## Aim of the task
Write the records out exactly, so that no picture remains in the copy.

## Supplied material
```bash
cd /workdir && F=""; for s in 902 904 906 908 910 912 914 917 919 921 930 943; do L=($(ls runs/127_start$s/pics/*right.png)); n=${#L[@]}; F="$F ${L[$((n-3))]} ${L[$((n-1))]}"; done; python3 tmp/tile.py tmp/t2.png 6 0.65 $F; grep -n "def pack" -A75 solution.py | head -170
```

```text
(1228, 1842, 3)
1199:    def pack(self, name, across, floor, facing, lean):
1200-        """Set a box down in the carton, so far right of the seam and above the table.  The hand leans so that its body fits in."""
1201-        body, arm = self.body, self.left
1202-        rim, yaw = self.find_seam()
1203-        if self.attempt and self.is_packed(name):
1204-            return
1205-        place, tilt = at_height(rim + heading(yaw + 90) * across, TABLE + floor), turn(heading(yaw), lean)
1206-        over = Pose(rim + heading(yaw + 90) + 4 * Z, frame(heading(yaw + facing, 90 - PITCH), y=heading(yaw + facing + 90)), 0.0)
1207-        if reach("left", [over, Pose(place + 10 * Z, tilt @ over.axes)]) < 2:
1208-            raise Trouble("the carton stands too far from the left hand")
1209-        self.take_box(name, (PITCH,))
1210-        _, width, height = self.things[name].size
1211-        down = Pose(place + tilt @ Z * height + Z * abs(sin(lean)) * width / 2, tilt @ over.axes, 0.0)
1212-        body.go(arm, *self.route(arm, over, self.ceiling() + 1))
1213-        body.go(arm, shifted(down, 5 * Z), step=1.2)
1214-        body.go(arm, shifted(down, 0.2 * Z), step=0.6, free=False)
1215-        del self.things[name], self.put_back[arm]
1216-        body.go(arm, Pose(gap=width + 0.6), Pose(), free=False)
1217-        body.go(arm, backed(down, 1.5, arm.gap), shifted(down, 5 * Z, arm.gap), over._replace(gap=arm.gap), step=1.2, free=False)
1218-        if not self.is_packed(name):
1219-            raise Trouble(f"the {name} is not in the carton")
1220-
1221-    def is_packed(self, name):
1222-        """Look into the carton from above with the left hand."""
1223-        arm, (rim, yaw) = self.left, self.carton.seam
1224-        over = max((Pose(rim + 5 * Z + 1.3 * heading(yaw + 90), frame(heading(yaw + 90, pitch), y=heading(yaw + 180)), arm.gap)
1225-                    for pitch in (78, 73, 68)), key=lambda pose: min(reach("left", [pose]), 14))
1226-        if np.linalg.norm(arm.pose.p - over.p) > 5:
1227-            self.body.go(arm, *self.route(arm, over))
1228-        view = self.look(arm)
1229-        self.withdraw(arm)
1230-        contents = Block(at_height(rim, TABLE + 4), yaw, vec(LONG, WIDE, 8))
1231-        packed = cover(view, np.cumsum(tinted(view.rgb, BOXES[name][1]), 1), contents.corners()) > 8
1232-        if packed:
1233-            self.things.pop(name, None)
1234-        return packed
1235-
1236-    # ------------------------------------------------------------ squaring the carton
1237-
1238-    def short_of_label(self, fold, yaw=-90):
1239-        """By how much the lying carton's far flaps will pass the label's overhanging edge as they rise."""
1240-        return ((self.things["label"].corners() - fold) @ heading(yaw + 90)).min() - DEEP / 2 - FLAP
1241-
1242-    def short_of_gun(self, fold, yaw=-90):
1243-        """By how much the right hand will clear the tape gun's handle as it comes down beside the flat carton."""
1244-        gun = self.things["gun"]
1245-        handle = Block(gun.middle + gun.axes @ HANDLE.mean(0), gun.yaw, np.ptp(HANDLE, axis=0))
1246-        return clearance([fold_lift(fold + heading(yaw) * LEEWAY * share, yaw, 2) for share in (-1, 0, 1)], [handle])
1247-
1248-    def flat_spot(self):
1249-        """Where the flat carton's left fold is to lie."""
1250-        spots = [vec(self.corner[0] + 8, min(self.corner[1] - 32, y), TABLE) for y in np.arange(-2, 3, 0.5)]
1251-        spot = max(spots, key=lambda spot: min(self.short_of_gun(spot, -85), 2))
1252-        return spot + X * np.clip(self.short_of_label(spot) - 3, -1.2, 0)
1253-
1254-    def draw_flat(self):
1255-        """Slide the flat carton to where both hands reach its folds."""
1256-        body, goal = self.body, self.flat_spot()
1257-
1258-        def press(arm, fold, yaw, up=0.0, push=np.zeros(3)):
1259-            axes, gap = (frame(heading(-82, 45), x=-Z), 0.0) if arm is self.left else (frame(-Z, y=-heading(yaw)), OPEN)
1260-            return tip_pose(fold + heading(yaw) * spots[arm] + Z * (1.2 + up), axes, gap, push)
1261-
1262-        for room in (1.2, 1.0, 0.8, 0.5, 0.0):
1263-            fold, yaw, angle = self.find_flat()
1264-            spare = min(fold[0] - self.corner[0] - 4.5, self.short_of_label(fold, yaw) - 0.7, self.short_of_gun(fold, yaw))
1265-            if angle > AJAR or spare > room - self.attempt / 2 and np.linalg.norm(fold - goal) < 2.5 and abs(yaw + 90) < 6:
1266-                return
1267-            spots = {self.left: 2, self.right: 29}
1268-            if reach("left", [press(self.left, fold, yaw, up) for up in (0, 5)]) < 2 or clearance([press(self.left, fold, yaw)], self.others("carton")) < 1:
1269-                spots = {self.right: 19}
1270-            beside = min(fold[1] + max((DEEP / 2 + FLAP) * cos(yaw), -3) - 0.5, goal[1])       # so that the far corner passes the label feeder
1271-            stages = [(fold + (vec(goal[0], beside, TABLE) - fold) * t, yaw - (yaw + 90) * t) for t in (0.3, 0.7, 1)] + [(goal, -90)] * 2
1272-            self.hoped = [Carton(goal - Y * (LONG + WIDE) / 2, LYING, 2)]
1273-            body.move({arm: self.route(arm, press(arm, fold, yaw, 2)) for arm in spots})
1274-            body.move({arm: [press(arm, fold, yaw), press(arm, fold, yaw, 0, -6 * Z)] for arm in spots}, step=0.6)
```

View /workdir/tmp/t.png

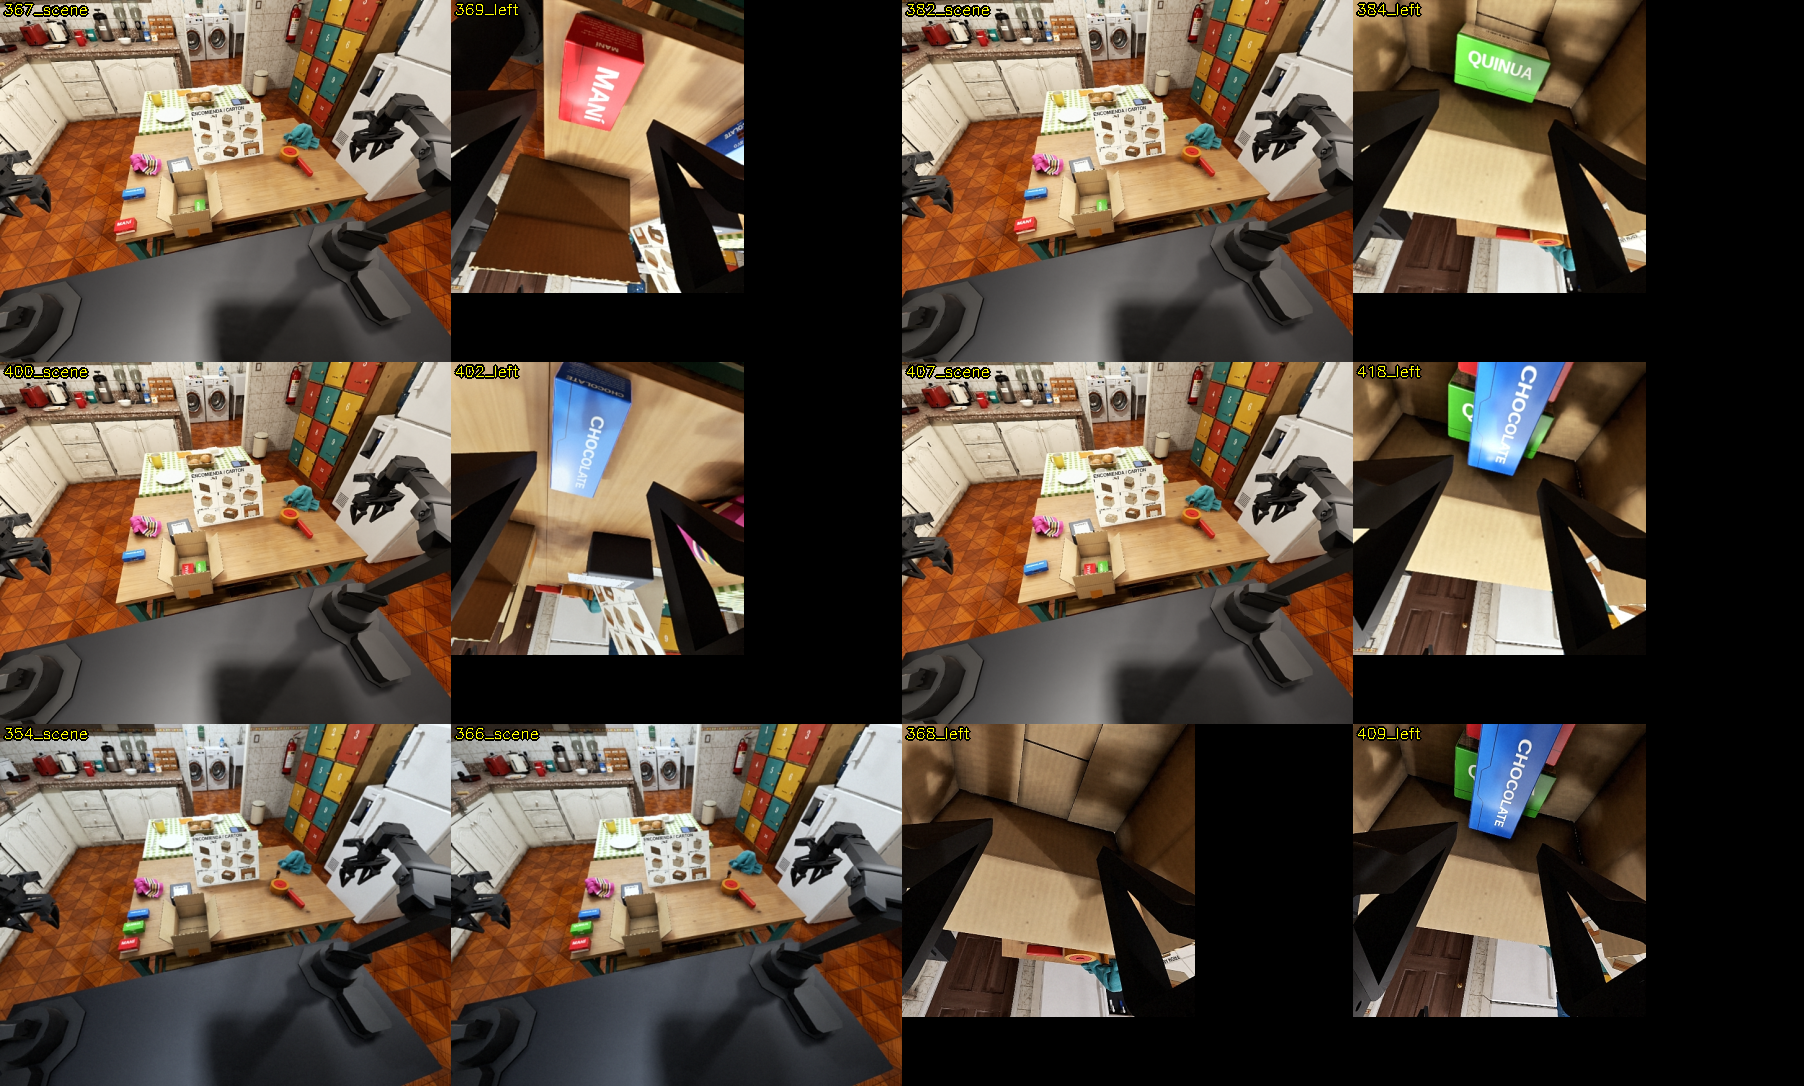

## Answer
```bash
cd /workdir && F=""; for s in 902 904 906 908 910 912 914 917 919 921 930 943; do L=($(ls runs/127_start$s/pics/*right.png)); n=${#L[@]}; F="$F ${L[$((n-3))]} ${L[$((n-1))]}"; done; python3 tmp/tile.py tmp/t2.png 6 0.65 $F; grep -n "def pack" -A75 solution.py | head -170
```

```text
(1228, 1842, 3)
1199:    def pack(self, name, across, floor, facing, lean):
1200-        """Set a box down in the carton, so far right of the seam and above the table.  The hand leans so that its body fits in."""
1201-        body, arm = self.body, self.left
1202-        rim, yaw = self.find_seam()
1203-        if self.attempt and self.is_packed(name):
1204-            return
1205-        place, tilt = at_height(rim + heading(yaw + 90) * across, TABLE + floor), turn(heading(yaw), lean)
1206-        over = Pose(rim + heading(yaw + 90) + 4 * Z, frame(heading(yaw + facing, 90 - PITCH), y=heading(yaw + facing + 90)), 0.0)
1207-        if reach("left", [over, Pose(place + 10 * Z, tilt @ over.axes)]) < 2:
1208-            raise Trouble("the carton stands too far from the left hand")
1209-        self.take_box(name, (PITCH,))
1210-        _, width, height = self.things[name].size
1211-        down = Pose(place + tilt @ Z * height + Z * abs(sin(lean)) * width / 2, tilt @ over.axes, 0.0)
1212-        body.go(arm, *self.route(arm, over, self.ceiling() + 1))
1213-        body.go(arm, shifted(down, 5 * Z), step=1.2)
1214-        body.go(arm, shifted(down, 0.2 * Z), step=0.6, free=False)
1215-        del self.things[name], self.put_back[arm]
1216-        body.go(arm, Pose(gap=width + 0.6), Pose(), free=False)
1217-        body.go(arm, backed(down, 1.5, arm.gap), shifted(down, 5 * Z, arm.gap), over._replace(gap=arm.gap), step=1.2, free=False)
1218-        if not self.is_packed(name):
1219-            raise Trouble(f"the {name} is not in the carton")
1220-
1221-    def is_packed(self, name):
1222-        """Look into the carton from above with the left hand."""
1223-        arm, (rim, yaw) = self.left, self.carton.seam
1224-        over = max((Pose(rim + 5 * Z + 1.3 * heading(yaw + 90), frame(heading(yaw + 90, pitch), y=heading(yaw + 180)), arm.gap)
1225-                    for pitch in (78, 73, 68)), key=lambda pose: min(reach("left", [pose]), 14))
1226-        if np.linalg.norm(arm.pose.p - over.p) > 5:
1227-            self.body.go(arm, *self.route(arm, over))
1228-        view = self.look(arm)
1229-        self.withdraw(arm)
1230-        contents = Block(at_height(rim, TABLE + 4), yaw, vec(LONG, WIDE, 8))
1231-        packed = cover(view, np.cumsum(tinted(view.rgb, BOXES[name][1]), 1), contents.corners()) > 8
1232-        if packed:
1233-            self.things.pop(name, None)
1234-        return packed
1235-
1236-    # ------------------------------------------------------------ squaring the carton
1237-
1238-    def short_of_label(self, fold, yaw=-90):
1239-        """By how much the lying carton's far flaps will pass the label's overhanging edge as they rise."""
1240-        return ((self.things["label"].corners() - fold) @ heading(yaw + 90)).min() - DEEP / 2 - FLAP
1241-
1242-    def short_of_gun(self, fold, yaw=-90):
1243-        """By how much the right hand will clear the tape gun's handle as it comes down beside the flat carton."""
1244-        gun = self.things["gun"]
1245-        handle = Block(gun.middle + gun.axes @ HANDLE.mean(0), gun.yaw, np.ptp(HANDLE, axis=0))
1246-        return clearance([fold_lift(fold + heading(yaw) * LEEWAY * share, yaw, 2) for share in (-1, 0, 1)], [handle])
1247-
1248-    def flat_spot(self):
1249-        """Where the flat carton's left fold is to lie."""
1250-        spots = [vec(self.corner[0] + 8, min(self.corner[1] - 32, y), TABLE) for y in np.arange(-2, 3, 0.5)]
1251-        spot = max(spots, key=lambda spot: min(self.short_of_gun(spot, -85), 2))
1252-        return spot + X * np.clip(self.short_of_label(spot) - 3, -1.2, 0)
1253-
1254-    def draw_flat(self):
1255-        """Slide the flat carton to where both hands reach its folds."""
1256-        body, goal = self.body, self.flat_spot()
1257-
1258-        def press(arm, fold, yaw, up=0.0, push=np.zeros(3)):
1259-            axes, gap = (frame(heading(-82, 45), x=-Z), 0.0) if arm is self.left else (frame(-Z, y=-heading(yaw)), OPEN)
1260-            return tip_pose(fold + heading(yaw) * spots[arm] + Z * (1.2 + up), axes, gap, push)
1261-
1262-        for room in (1.2, 1.0, 0.8, 0.5, 0.0):
1263-            fold, yaw, angle = self.find_flat()
1264-            spare = min(fold[0] - self.corner[0] - 4.5, self.short_of_label(fold, yaw) - 0.7, self.short_of_gun(fold, yaw))
1265-            if angle > AJAR or spare > room - self.attempt / 2 and np.linalg.norm(fold - goal) < 2.5 and abs(yaw + 90) < 6:
1266-                return
1267-            spots = {self.left: 2, self.right: 29}
1268-            if reach("left", [press(self.left, fold, yaw, up) for up in (0, 5)]) < 2 or clearance([press(self.left, fold, yaw)], self.others("carton")) < 1:
1269-                spots = {self.right: 19}
1270-            beside = min(fold[1] + max((DEEP / 2 + FLAP) * cos(yaw), -3) - 0.5, goal[1])       # so that the far corner passes the label feeder
1271-            stages = [(fold + (vec(goal[0], beside, TABLE) - fold) * t, yaw - (yaw + 90) * t) for t in (0.3, 0.7, 1)] + [(goal, -90)] * 2
1272-            self.hoped = [Carton(goal - Y * (LONG + WIDE) / 2, LYING, 2)]
1273-            body.move({arm: self.route(arm, press(arm, fold, yaw, 2)) for arm in spots})
1274-            body.move({arm: [press(arm, fold, yaw), press(arm, fold, yaw, 0, -6 * Z)] for arm in spots}, step=0.6)
```

View /workdir/tmp/t.png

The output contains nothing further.